COBRAS, PRELIMINARES E CERCEAMENTO DE DEFESA: A NECESSIDADE DE PROVA EM SEGUNDA INSTÂNCIA

 

Sabe-se que o veneno das cobras acaba virando o antídoto que salva vidas e, nessa perspectiva, pode-se afirmar que cobras salvam mais vidas do que matam. Assim também o CPC possui os antídotos contra suas próprias armadilhas, e que o recurso adesivo ou contrarrazões com preliminar de cerceamento de defesa são exemplos disso.

Esses antídotos não serão examinados aqui, embora seja isso que me motivou a escrever o presente artigo, a saber, situações em que o advogado não lançou mão do recurso ou da precaução esperada. Nosso foco está na importância da prova para pensar sobre o que configura o cerceamento de defesa.

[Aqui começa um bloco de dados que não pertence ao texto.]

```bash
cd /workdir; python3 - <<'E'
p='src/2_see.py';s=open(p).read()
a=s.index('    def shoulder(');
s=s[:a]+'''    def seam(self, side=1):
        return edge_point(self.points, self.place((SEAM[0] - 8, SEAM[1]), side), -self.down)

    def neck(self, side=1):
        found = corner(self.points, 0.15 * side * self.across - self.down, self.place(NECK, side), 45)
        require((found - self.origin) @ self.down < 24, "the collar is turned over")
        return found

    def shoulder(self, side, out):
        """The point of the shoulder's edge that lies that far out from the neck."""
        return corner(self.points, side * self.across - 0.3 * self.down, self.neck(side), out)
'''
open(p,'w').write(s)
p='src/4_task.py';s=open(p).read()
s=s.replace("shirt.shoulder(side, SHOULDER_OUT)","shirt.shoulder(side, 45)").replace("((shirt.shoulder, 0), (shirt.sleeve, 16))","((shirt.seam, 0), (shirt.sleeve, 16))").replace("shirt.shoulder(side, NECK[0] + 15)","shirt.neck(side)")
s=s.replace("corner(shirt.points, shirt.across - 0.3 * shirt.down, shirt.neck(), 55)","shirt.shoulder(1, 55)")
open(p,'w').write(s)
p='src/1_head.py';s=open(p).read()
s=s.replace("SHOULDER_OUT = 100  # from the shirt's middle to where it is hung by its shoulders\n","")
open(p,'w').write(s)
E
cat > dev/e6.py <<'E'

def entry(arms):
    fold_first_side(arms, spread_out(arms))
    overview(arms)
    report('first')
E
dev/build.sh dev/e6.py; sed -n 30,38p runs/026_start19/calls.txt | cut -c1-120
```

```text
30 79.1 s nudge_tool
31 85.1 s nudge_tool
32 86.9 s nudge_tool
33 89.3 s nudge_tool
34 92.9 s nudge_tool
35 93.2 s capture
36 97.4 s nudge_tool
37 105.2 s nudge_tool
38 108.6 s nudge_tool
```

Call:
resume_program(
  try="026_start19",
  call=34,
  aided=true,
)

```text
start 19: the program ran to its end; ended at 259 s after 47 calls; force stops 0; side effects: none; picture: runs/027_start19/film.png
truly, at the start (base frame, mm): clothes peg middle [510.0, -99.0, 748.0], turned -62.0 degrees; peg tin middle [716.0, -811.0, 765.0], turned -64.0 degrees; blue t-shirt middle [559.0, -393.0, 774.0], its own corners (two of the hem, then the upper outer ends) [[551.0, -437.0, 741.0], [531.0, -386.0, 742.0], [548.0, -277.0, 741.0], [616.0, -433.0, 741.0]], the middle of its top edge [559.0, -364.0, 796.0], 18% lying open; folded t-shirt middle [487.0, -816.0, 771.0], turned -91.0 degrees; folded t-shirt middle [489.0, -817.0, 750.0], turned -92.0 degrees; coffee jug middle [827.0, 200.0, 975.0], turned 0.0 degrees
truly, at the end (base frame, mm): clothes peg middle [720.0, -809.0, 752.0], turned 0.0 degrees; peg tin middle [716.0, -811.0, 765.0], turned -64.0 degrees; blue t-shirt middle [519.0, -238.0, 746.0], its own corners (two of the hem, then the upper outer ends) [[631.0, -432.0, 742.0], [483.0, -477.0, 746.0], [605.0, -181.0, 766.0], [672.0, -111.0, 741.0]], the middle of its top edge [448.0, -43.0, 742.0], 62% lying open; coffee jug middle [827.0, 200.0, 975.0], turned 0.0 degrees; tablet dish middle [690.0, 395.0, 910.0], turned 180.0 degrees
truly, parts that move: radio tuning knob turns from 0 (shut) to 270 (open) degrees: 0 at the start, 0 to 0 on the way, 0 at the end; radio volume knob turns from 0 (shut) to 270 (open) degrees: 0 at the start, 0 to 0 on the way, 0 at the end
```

Na prática, estou tomando como recorte descrito aquelas situações em que a prova testemunhal e/ou pericial é indeferida em primeira instância; a sentença é procedente para reconhecer o direito, o que resulta na falta de interesse recursal; o tribunal, a partir do mesmo conjunto probatório, reforma a sentença, sem determinar a prova expressamente requerida desde a petição inicial; enfim, situações que implicam verdadeira armadilha procedimental e fazem o contraditório – enquanto garantia de influência e de não surpresa – simplesmente sucumbir, deixando o processo distante da sua verdadeira finalidade.

Isso me fez pensar sobre o rigor do processo civil com o momento processual, com a preclusão, enfim. A dogmática trata o processo como algo estático, realizado em etapas, às vezes, numa relação de “tudo ou nada”. Comecei a estudar o novo CPC a partir de uma abordagem hermenêutica (hermenêutica da faticidade), olhando o processo como algo dinâmico, em que os fatos acontecem e esperaram uma resposta razoável, mormente em matéria previdenciária.

O novo CPC não apenas reproduziu o art. 322 do CPC de 1973, mas destacou o direito de influir utilmente (CPC 2015, art. 369). Mas do que isso, ele colocou o contraditório enquanto garantia de não surpresa (CPC, art. 10). E é aqui que me apego para defender o cerceamento de defesa em segunda instância, ou seja, quando o tribunal ou a turma recursal reforma a sentença sem determinar a prova expressamente requerida e indeferida em primeira instância. Ao fim e ao cabo, temos, fatalmente, uma decisão que julga improcedente o pedido com fundamento na ausência de dados que poderiam ser supridos pela prova negada. Então, aqui estou favorecendo o que de fato aconteceu para dizer que a falta de tal providência prejudicou o direito processual do autor.

Defendemos que o juiz a quo, abstraindo o seu entendimento particular, deve pensar na prova como sendo das partes (do processo), ou seja, considerando também ou outros juízes que são chamados para exercer seu juízo de certeza, em sede recurso. De qualquer modo, em segunda instância, o julgador também precisa da prova para verificar os fatos alegados pelo autor e/ou declarar de forma definitiva ou minimamente segura a existência (ou não) do direito. Tanto é assim que o art. 370 do CPC preconiza: “Caberá ao juiz, de ofício ou a requerimento da parte, determinar as provas necessárias ao julgamento do mérito.” Já o art. 938, § 3º, do CPC é ainda mais enfático: Reconhecida a necessidade de produção de prova, o relator converterá o julgamento em diligência, que se realizará no tribunal ou em primeiro grau de jurisdição, decidindo-se o recurso após a conclusão da instrução. Decerto, fica claro que o julgador não pode julgar com dúvidas.

Em alguns casos, contudo, o tribunal reforma a sentença para afastar a especialidade de um período especial com fundamento na ausência de dados que poderiam ser supridos pela prova testemunhal ou pericial, instando o advogado a assumir os danos sofridos pelo segurado, vale dizer: em razão da não reiteração do agravo retido ou da falta de uma preliminar em sede de contrarrazões.

A meu ver, ganha menor importância o comportamento processual esperado pelo advogado diante das circunstâncias e, sobretudo, do motivo da improcedência – e isso para efeitos de cerceamento de defesa. A falta da preliminar é um minus em relação ao dano causado ao autor e, como já se viu, a toda uma visão social que merece o Direito Previdenciário. A prova vem para ajudar, na apuração dos fatos, e não para prejudicar, logo, seu pedido não é um ônus só da parte autora.

Tanto as partes quanto o órgão judicial devem agir e interagir entre si com boa-fé e lealdade, na busca da correta aplicação das normas jurídicas ao caso concreto, com ênfase para a realização dos direitos fundamentais-sociais.